A intervenção do Fernando Alexandre da Universidade do Minho foi importante pelo seu otimismo em matéria de envolvimento adicional da academia em estudos de avaliação, mas fundamental e crucial do ponto de vista em que ajudou a compreender que tipo de avaliações deve o envolvimento da academia privilegiar. A equipa da Universidade do Minho por si coordenada teve acesso a toda a base de dados do acesso das empresas a sistemas de apoios e incentivos desde 2007 a 2021. Segundo o Fernando Alexandre, esta base de dados é das melhores que existe a nível mundial em matéria de ajudas às empresas e permite avaliar com rigor os contributos desses apoios para variáveis como a evolução da produtividade do trabalho, para mais distinguindo entre empresas de dimensão diferenciada e consoante receberam ao longo do processo um, dois ou n-apoios. Considero esta intervenção crucial para selecionar os trabalhos de avaliação que devem ser outorgados à academia, com extrações específicas de informação que, pela magnitude de dados que acolhem, só podem ser tratadas e estudas por equipas universitárias de grande porte. E, ainda mais importante, pela qualidade única da base de dados, tais trabalhos possibilitarão às equipas envolvidas publicações em revistas da especialidade com largo potencial para a validação do percurso académico. Uma situação clara de win-win.
Quanto à minha intervenção já dela dei conta. A intervenção do deputado Jorge Botelho foi relevante na medida em que permitiu identificar com clareza mais um utilizador potencial e interessado nos trabalhos de avaliação – a Assembleia da República e os deputados que nela trabalham.

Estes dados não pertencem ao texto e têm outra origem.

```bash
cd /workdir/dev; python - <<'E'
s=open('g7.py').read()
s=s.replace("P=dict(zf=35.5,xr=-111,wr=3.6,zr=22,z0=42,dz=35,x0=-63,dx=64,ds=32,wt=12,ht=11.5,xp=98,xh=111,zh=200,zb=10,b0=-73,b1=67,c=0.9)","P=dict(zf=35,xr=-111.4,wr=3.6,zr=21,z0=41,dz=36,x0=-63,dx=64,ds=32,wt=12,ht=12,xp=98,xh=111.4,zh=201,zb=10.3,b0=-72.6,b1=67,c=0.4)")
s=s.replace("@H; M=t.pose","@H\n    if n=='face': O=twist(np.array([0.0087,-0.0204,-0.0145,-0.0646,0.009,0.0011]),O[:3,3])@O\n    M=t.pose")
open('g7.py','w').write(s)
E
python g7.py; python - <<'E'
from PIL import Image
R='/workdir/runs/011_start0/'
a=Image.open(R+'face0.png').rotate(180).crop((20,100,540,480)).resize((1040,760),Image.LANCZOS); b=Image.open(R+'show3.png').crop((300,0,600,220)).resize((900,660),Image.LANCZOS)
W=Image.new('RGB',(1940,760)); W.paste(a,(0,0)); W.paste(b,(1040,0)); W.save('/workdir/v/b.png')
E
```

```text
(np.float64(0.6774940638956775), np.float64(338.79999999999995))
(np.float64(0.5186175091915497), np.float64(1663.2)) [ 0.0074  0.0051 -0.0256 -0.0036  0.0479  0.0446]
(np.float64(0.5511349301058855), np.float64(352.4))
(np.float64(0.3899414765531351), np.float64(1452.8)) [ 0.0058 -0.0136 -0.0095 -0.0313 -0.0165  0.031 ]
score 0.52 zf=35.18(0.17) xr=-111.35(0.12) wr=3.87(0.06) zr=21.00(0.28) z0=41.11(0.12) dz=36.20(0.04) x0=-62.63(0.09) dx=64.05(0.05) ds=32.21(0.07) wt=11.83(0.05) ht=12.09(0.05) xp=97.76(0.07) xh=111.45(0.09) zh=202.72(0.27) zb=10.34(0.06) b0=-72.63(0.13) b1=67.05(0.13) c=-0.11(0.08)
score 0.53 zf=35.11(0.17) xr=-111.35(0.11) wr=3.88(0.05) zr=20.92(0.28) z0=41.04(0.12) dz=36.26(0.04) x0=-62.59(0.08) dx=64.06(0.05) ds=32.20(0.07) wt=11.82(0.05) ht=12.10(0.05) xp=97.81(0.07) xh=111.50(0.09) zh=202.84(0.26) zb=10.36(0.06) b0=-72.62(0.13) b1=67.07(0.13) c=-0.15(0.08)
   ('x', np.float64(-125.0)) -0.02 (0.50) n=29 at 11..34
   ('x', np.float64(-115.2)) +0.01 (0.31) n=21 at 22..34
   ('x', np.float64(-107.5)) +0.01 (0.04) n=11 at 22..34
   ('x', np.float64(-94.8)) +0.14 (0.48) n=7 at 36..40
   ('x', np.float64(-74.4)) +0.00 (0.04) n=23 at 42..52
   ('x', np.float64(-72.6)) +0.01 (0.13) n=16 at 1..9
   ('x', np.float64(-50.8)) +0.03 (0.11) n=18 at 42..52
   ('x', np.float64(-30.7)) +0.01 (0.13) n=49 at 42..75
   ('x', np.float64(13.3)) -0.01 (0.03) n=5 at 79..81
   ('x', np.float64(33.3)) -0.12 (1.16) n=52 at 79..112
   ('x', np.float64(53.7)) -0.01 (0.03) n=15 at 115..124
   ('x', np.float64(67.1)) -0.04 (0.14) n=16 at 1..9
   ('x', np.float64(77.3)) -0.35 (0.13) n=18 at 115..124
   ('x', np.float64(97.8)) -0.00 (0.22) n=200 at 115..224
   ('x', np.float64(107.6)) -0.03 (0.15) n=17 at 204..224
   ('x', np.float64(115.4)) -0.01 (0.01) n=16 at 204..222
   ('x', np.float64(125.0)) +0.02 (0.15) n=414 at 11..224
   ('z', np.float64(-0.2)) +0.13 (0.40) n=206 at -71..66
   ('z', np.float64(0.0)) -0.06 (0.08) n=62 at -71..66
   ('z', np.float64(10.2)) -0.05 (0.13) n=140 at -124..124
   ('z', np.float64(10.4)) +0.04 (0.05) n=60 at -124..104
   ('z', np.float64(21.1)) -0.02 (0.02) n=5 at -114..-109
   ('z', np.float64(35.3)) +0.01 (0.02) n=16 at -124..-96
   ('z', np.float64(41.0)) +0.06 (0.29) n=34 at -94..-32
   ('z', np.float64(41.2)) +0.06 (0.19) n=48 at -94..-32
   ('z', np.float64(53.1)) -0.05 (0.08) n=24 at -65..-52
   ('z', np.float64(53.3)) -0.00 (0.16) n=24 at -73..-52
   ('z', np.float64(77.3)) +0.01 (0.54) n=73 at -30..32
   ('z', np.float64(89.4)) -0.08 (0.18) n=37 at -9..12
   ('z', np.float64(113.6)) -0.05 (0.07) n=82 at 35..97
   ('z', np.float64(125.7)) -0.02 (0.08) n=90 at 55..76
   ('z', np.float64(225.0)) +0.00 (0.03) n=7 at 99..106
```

Finalmente, o jornalista Victor Ferreira, apoiando-se no célebre sermão do Padre António Vieira que versa sobre a incompetência do pregador se a mensagem do sermão não é captada pelos fiéis, dissertou sobre as suas angústias e bloqueios para fazer um trabalho mais sério de leitura crítica dos trabalhos de avaliação. Situando-se no exemplo da baixa percentagem de doutorados apoiados pelo QREN e PT2020 a trabalhar em empresas, o jornalista do Público refletiu sobre a incomodidade de não ter tido acesso a informação que lhe permitisse discutir e problematizar aquela conclusão da avaliação sobre a formação avançada. E bateu forte e feio na disponibilização de elementos limitados a sumários executivos ou de relatórios entregues horas antes das conferências de imprensa. Retorqui-lhe que isso não é culpa dos avaliadores. As equipas de avaliação disponibilizarão de bom grado todos os materiais e bases estatísticas que conduziram aos resultados finais.
A Ministra Mariana Vieira da Silva fechou e bem num tom mais informal do que oficial o seminário, fazendo finca pé na relevância da avaliação útil e credível para contrariar a agenda mediática armadilhada que predomina na comunicação social portuguesa. Foco apenas nas condições de execução e na afirmação não demonstrada de que os Fundos Europeus não têm impacto estrutural são agendas falsas que é necessário contrariar. Assino por baixo. E tendo ouvido já na parte final do debate a minha expressão de incomodidade em ter de comunicar avaliações de programas cada vez mais complexos, nem sempre pelas melhores razões, a Ministra não resistiu quando se despedia em interpelar-me pessoalmente afirmando em tom de riso que eu também deveria começar a comunicar em registos de cinco minutos ou menos esses resultados. Alguns think-tanks de direita fazem-no com competência.
Sobre isto tenho a dizer o seguinte: Cara Mariana, não sei se estarei para aí virado, mas agradeço o conselho.